Sa mère lui apporta tout son soutien. Elle avait transmis à sa fille non seulement sa beauté mais aussi une mâle énergie et le courage qui anima la jeune femme pendant la difficile guerre de Succession d'Autriche qui embrasa l'Europe peu après l'avènement de Marie-Thérèse, les alliés de la veille devenant les ennemis du jour.
Une grande héritière
Peu après le début de la guerre, en , était né l'héritier tant attendu. Il fut convenu entre Marie-Thérèse et Élisabeth-Christine que le nourrisson recevrait en action de Grâce le prénom du père nourricier du Christ, Joseph. La jeune impératrice mit ainsi au monde un enfant presque chaque année et ce, même après la paix qui lui conserva ses états (1748). La dynastie était sauvée.

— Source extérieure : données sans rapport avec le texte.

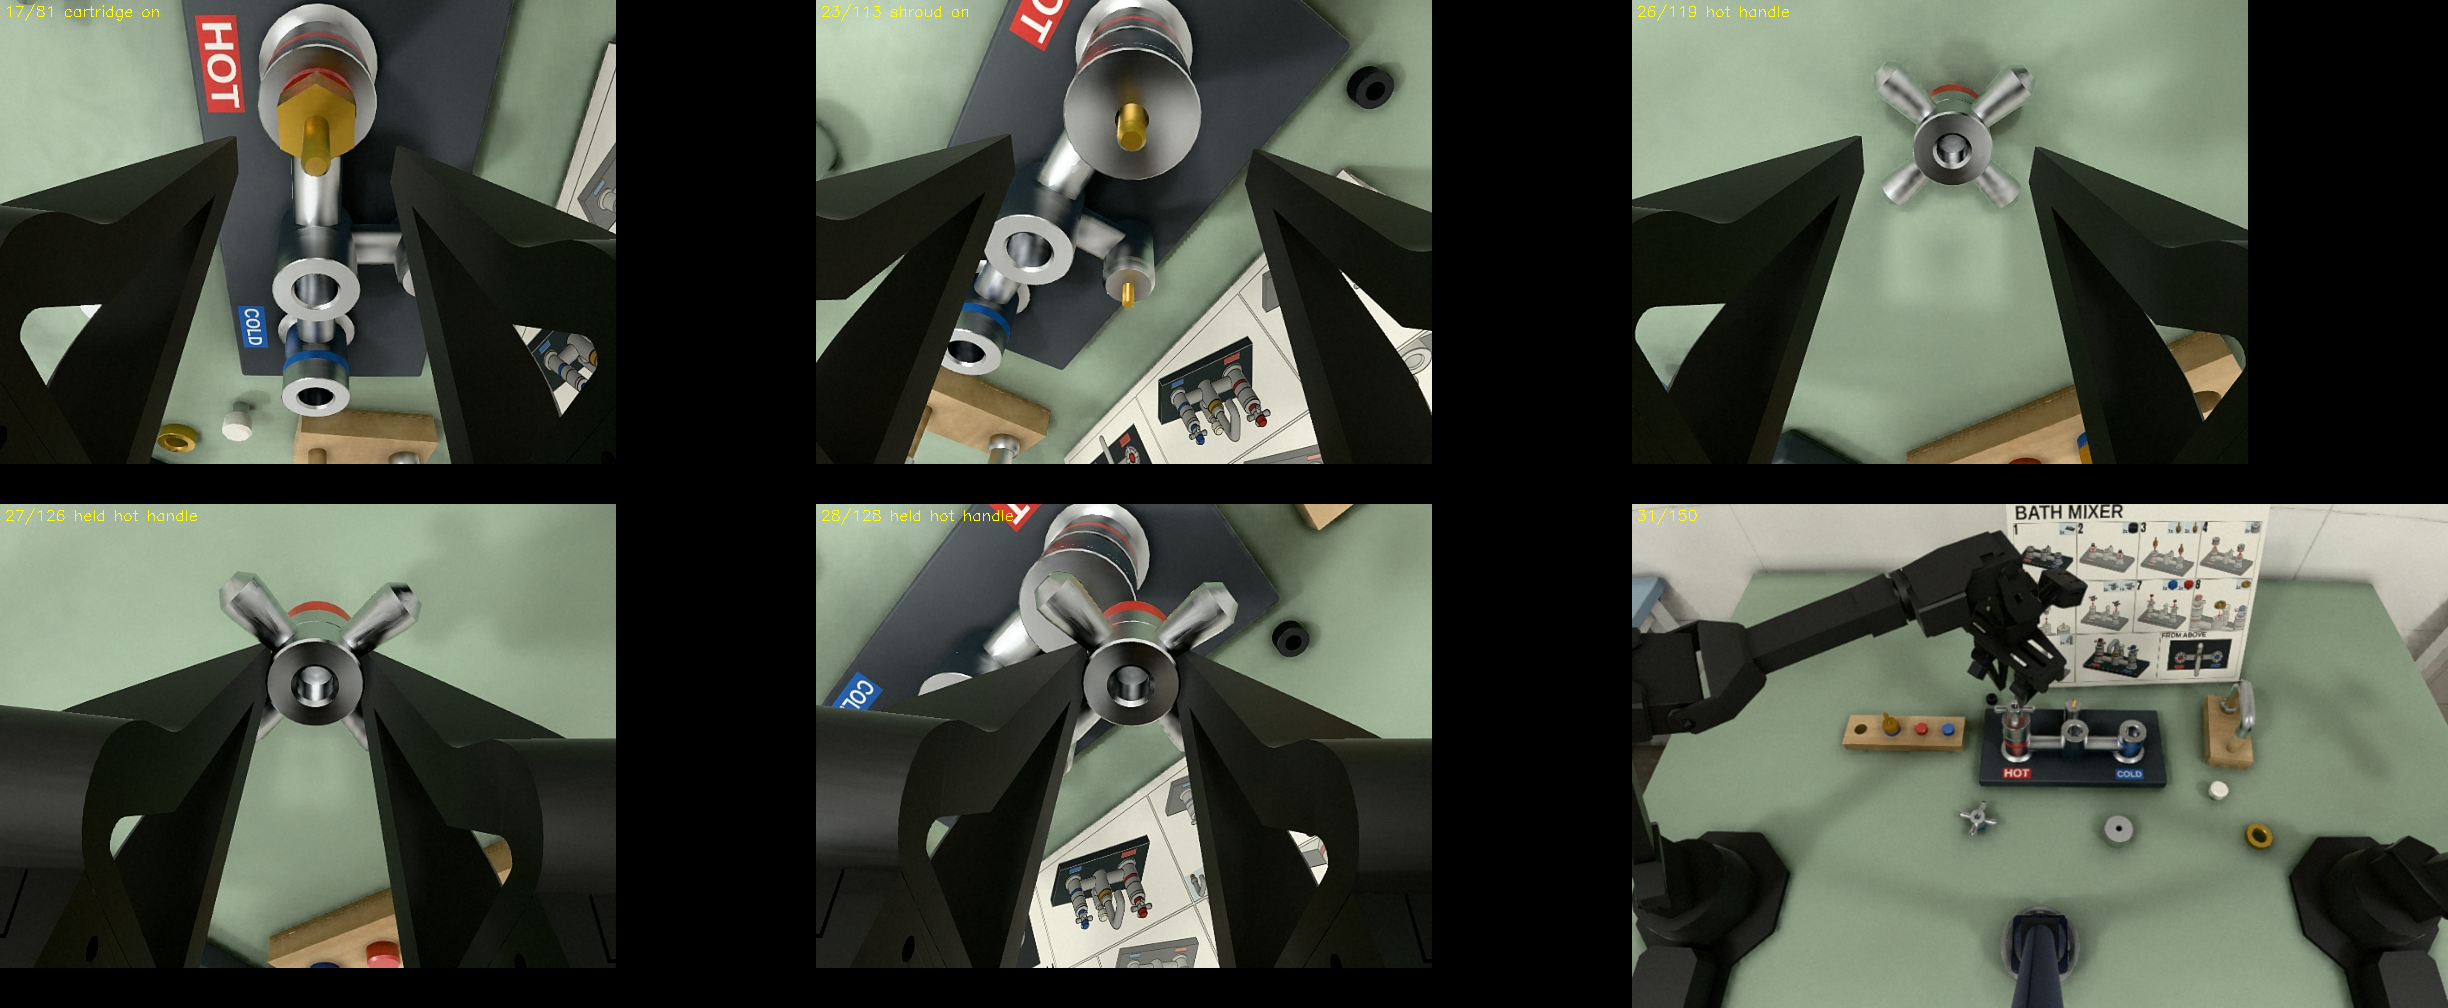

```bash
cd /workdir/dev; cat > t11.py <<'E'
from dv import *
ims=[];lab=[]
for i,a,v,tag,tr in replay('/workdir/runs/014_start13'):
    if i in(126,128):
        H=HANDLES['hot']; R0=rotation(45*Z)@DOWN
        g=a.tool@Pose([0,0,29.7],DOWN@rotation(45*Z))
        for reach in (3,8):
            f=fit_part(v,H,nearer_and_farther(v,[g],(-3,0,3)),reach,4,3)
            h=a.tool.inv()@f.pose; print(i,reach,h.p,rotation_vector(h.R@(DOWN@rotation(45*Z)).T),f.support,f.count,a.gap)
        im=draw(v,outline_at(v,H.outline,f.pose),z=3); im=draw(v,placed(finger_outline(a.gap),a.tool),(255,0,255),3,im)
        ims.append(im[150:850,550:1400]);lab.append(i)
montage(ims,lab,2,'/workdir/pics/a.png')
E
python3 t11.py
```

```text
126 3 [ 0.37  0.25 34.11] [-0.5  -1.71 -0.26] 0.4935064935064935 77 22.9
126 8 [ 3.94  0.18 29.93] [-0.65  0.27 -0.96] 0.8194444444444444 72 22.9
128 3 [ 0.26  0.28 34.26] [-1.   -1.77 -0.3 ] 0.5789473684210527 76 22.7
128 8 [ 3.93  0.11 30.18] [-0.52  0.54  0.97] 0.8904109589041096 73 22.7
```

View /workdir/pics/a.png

En 1744, l'archiduchesse Marie-Anne épousa le prince Charles-Alexandre de Lorraine, frère de François. Le jeune couple, à qui avait été confié la régence des Pays-Bas autrichiens, partit pour Bruxelles. L'impératrice-mère apprit bientôt la grossesse de sa seconde fille. La jeune régente mourut en couches peu avant Noël. L'impératrice et sa mère furent profondément affectée par cette épreuve. La santé de l'impératrice-mère en fut durablement affectée.
Son gendre fut finalement élu empereur en 1745 mais c'était Marie-Thérèse qui tenait les rênes du pouvoir. En revanche, économiste averti, l'Empereur, par des placements judicieux, fit la fortune des Habsbourg récemment reconvertis en Habsbourg-Lorraine. En 1748, la paix fut signée. Hormis la Silésie qui restait à la Prusse, Marie-Thérèse avait sauvé le patrimoine et le prestige de sa Maison. Mère de sept enfants vivants dont trois fils, elle avait assuré l'avenir de sa dynastie.
L'impératrice Élisabeth-Christine mourut à Vienne le , et fut inhumée dans la crypte des Capucins, où reposent traditionnellement les dépouilles des membres de la Maison Impériale.